Civilizados en rebajas, tapando la crisis, regalándonos presentes fabricados por mano de obra barata de África

Nada permanece, las arrugas avanzan, la belleza se maquilla, el techo tiene goteras como las del decrépito y modernista teatro Cervantes.

Y sin embargo, mantiene belleza y misterio. Es un potente decorado escénico. Una ciudad misteriosa, no exenta de sorpresas ni sin dejar de estar abierta al deleite. Conserva el encanto de lo ajeno y sabe conservar algo que resulta familiar. En alguna de sus terrazas de vez en cuando pasa un suave y repentino viento que no molesta, sino que nos recuerda amables caricias. Una mezcla de exotismo y civilización. Lo señaló Pío Baroja en un viaje a principios del siglo XX: "He estado en un pueblo con alumbrado eléctrico y en la calle tirada a cordel, llamada nada menos que Sanz del Río, en donde unos chicos me obsequiaron apedreándome y el sacristán no me dejó entrar en la iglesia. También he estado en un aduar próximo a Tánger, en donde unos pobres me ofrecieron, sin conocerme, hospitalidad y un plato de cuscús. Pero este aduar no estaba civilizado". Desde el Zoco Chico, desde los rumores con un té a la menta, me alegro de estar lejos del espíritu de Rouco.
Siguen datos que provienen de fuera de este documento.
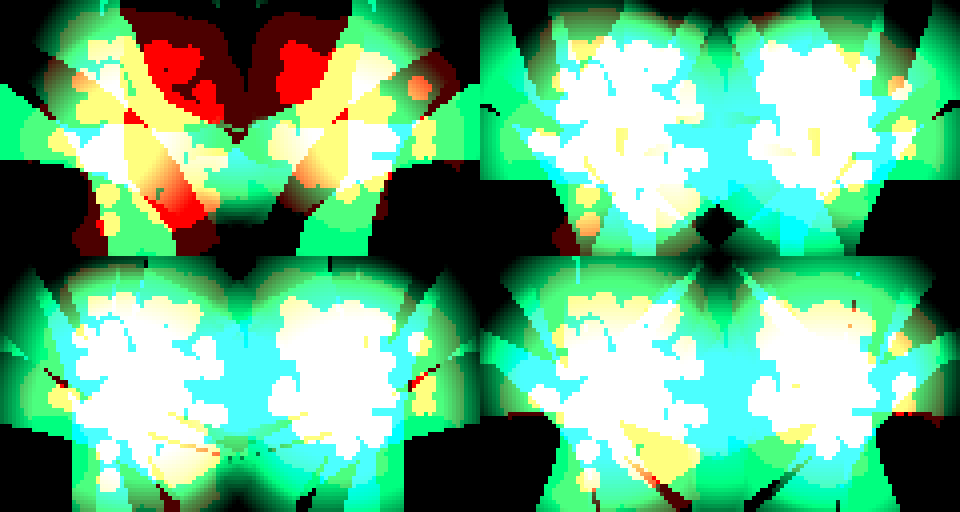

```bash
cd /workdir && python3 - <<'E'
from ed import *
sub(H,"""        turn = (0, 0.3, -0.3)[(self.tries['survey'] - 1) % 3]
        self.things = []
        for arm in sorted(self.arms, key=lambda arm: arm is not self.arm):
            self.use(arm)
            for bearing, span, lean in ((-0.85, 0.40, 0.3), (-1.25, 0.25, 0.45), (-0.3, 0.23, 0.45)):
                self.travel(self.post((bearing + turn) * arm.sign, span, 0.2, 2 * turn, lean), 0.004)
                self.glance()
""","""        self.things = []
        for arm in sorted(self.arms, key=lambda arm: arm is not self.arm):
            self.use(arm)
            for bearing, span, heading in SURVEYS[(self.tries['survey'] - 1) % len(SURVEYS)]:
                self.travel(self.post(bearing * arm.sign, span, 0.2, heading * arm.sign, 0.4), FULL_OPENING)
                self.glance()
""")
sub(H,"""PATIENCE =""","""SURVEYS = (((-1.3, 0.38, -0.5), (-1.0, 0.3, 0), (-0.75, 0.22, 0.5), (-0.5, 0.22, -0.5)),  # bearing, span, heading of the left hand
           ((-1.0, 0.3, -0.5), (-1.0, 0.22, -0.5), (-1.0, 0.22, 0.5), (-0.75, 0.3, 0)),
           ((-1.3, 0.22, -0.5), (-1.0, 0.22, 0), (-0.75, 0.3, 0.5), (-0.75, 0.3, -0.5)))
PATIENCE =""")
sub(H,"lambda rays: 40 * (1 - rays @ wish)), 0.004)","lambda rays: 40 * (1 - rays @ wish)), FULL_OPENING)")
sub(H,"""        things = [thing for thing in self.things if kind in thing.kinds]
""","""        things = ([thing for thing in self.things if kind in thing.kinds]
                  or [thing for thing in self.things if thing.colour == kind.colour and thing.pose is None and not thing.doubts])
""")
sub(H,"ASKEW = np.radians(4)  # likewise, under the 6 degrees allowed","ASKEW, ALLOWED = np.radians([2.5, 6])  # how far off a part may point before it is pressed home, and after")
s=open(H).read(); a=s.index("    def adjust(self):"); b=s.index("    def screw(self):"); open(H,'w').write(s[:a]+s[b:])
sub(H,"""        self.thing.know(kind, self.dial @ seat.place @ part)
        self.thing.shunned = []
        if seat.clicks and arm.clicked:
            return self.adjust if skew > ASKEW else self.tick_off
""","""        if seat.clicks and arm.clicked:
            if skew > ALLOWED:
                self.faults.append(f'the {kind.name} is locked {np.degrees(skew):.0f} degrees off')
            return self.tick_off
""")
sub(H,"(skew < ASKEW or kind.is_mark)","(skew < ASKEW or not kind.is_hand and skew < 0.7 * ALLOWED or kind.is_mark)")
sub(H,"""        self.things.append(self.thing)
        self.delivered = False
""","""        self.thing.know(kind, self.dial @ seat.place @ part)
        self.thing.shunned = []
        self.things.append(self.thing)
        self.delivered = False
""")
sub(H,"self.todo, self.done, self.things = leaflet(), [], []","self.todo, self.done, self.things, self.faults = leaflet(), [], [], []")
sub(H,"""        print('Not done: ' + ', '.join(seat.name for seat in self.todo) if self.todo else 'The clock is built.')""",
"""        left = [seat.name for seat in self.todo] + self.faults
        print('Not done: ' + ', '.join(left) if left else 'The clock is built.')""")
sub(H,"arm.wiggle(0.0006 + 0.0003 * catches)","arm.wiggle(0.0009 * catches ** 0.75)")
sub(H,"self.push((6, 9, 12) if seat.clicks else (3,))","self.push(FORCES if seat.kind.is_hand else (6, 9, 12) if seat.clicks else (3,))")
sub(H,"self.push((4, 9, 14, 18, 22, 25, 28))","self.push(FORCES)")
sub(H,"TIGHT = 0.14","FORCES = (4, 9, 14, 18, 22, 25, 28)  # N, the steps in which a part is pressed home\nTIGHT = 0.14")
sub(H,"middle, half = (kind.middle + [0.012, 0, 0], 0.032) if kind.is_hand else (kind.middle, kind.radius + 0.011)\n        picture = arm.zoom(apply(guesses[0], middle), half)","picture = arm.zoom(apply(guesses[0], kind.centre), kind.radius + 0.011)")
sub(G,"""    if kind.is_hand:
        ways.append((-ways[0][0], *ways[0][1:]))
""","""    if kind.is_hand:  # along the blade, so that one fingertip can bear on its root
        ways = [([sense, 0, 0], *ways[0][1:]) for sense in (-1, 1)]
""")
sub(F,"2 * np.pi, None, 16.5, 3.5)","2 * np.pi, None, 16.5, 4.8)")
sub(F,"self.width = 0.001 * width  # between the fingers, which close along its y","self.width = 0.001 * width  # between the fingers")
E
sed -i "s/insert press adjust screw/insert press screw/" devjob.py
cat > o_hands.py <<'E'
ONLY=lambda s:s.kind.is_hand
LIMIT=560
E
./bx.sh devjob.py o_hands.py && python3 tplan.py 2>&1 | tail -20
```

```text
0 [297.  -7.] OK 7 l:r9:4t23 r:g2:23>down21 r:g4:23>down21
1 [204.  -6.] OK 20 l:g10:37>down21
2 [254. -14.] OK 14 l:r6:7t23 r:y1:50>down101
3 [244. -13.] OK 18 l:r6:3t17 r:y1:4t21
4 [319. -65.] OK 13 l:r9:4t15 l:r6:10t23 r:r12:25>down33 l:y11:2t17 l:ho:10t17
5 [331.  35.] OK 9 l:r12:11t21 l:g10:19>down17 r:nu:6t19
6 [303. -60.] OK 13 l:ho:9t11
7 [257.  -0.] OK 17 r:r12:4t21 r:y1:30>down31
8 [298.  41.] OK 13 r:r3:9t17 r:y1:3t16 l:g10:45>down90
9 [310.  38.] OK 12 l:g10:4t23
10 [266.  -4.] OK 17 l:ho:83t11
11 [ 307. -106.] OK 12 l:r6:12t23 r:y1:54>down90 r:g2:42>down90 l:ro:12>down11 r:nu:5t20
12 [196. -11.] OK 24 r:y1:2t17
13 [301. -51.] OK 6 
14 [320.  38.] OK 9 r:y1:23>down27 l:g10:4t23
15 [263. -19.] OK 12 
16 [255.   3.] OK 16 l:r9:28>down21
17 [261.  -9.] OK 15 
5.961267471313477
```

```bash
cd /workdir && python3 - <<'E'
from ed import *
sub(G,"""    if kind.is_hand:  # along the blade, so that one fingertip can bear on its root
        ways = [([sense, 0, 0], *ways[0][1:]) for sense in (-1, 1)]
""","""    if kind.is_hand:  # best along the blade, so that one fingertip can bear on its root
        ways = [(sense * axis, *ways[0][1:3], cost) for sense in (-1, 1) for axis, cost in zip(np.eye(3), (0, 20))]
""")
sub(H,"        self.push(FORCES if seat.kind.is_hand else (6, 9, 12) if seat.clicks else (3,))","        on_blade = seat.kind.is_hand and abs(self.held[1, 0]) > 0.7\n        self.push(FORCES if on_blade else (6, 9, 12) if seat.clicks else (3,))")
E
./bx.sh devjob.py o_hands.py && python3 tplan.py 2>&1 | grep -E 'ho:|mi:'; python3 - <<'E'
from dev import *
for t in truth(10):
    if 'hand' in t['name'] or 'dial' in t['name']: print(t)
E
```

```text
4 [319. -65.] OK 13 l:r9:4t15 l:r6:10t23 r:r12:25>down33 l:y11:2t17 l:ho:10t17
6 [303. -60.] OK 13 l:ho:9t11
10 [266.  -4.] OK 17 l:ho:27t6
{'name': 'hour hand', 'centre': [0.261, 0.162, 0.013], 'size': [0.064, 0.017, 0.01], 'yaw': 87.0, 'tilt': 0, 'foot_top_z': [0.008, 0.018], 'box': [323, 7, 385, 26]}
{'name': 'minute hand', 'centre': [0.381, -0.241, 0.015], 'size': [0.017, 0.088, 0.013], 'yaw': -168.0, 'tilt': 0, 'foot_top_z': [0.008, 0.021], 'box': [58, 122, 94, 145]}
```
La civilización no se mide con la cantidad de luces que incitan nuestra pulsión por las compras. Civilizados en tiempos de rebajas, tapando la crisis, regalándonos presentes fabricados por mano de obra barata de África, de Oriente. Días de regalos que consiguen despistarnos de la muerte en Gaza. Y seguir mirando hacia otro lado, mentirnos con jueces y con sentencias, soportar obispos en la calle o cánticos de un tal Kiko Argüello. ¿Civilizados así? No, gracias.

Edith Wharton, en su viaje a Marruecos, decía que Tánger era de secreta hermosura, de color azul pálido y de vida cosmopolita, caótica y familiar. Llegó en la edad de la inocencia, en una época en que Marruecos era un país sin guías turísticas. Aquellos civilizados tiempos.